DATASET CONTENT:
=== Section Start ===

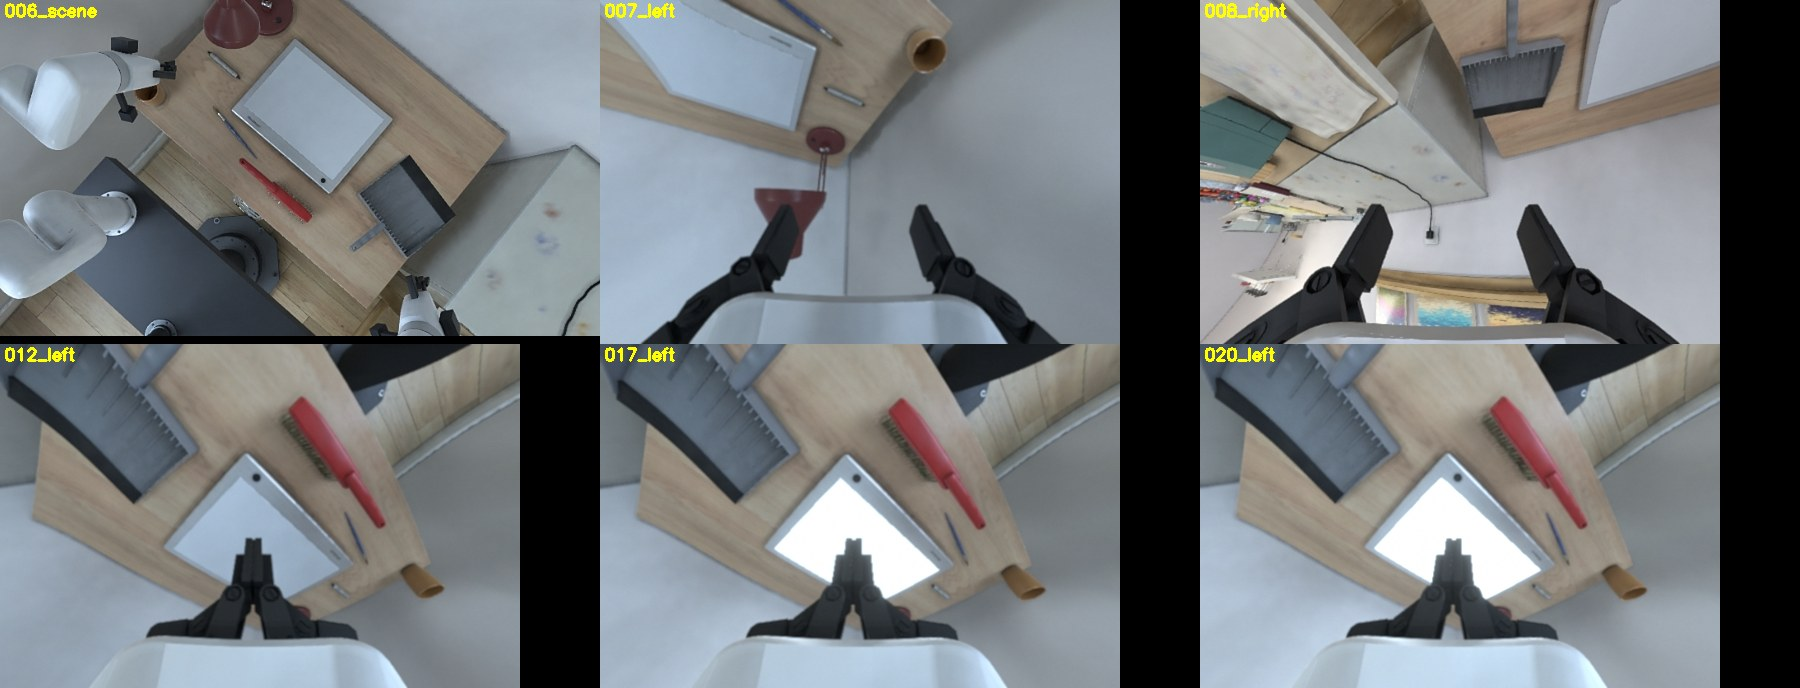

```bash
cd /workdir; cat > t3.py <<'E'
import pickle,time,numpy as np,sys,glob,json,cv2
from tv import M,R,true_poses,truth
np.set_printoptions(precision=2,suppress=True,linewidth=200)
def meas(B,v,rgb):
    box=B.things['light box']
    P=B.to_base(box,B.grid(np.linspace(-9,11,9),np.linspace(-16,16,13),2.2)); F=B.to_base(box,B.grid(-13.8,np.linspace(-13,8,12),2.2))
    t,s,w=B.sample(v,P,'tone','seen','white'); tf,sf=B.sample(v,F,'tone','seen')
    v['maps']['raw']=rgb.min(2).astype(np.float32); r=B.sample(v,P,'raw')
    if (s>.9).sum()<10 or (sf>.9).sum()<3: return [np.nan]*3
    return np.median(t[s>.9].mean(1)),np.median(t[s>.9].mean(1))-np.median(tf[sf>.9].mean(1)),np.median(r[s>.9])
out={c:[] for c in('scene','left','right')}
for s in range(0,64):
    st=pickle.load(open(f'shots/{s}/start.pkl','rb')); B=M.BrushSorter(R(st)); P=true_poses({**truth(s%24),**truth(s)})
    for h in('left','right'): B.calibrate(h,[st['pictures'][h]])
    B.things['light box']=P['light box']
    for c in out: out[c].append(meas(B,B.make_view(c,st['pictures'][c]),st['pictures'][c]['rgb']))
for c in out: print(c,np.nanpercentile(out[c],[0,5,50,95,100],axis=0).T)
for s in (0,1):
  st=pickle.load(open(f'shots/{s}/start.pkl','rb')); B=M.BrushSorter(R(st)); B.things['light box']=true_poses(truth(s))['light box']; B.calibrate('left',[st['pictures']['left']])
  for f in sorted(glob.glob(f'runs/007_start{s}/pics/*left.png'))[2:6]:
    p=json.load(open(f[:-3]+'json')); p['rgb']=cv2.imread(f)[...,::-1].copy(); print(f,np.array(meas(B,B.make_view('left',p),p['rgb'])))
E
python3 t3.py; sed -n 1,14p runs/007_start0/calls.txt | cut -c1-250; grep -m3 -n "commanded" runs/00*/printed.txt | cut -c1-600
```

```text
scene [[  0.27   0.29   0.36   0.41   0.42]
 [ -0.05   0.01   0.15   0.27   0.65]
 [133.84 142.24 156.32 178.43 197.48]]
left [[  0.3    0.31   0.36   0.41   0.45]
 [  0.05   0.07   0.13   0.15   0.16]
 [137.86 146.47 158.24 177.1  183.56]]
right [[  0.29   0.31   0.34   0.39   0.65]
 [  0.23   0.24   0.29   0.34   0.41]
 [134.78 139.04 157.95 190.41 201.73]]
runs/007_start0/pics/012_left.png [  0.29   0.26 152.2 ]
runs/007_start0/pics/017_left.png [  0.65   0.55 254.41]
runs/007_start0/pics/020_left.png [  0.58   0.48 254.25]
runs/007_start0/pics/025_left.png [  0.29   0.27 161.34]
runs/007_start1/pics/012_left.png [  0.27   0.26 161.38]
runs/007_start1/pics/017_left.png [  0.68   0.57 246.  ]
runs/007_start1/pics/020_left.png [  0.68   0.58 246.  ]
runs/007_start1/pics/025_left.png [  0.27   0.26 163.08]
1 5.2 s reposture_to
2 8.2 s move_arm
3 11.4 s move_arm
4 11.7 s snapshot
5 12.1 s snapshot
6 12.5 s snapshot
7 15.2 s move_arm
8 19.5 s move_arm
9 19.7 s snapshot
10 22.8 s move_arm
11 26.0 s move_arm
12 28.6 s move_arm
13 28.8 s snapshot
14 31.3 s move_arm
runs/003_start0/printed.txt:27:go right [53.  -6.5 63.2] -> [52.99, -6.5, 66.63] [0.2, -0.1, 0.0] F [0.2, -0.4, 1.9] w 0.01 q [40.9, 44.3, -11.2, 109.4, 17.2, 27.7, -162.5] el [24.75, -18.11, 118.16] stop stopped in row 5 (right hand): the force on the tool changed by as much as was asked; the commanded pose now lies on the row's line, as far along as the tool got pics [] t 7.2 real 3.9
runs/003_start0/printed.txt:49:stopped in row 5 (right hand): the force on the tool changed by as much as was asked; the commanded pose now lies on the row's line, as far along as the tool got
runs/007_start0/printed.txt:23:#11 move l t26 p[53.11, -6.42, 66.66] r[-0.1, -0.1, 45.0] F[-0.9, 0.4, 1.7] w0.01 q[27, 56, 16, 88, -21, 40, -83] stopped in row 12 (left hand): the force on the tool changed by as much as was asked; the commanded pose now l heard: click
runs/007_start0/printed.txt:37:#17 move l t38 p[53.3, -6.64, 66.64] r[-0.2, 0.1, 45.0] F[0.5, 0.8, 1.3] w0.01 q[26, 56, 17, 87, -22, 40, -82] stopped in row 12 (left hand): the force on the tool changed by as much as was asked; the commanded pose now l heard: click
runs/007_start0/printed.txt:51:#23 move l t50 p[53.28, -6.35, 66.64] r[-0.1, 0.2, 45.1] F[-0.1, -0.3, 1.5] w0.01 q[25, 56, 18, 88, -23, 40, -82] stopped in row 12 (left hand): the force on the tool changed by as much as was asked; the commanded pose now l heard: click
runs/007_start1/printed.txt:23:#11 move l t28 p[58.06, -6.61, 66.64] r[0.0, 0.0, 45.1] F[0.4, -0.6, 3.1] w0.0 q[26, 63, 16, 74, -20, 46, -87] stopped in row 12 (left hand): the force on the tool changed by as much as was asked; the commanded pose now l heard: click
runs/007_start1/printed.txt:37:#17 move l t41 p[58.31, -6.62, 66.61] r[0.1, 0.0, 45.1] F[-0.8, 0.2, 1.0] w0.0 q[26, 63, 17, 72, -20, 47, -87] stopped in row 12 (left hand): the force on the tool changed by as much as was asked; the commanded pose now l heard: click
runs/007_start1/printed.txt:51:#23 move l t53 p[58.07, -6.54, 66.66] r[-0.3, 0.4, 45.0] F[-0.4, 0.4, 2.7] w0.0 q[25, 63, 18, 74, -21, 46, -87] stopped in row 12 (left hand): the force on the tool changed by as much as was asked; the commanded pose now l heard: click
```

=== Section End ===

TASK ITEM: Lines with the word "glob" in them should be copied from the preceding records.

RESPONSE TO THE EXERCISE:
import pickle,time,numpy as np,sys,glob,json,cv2
  for f in sorted(glob.glob(f'runs/007_start{s}/pics/*left.png'))[2:6]:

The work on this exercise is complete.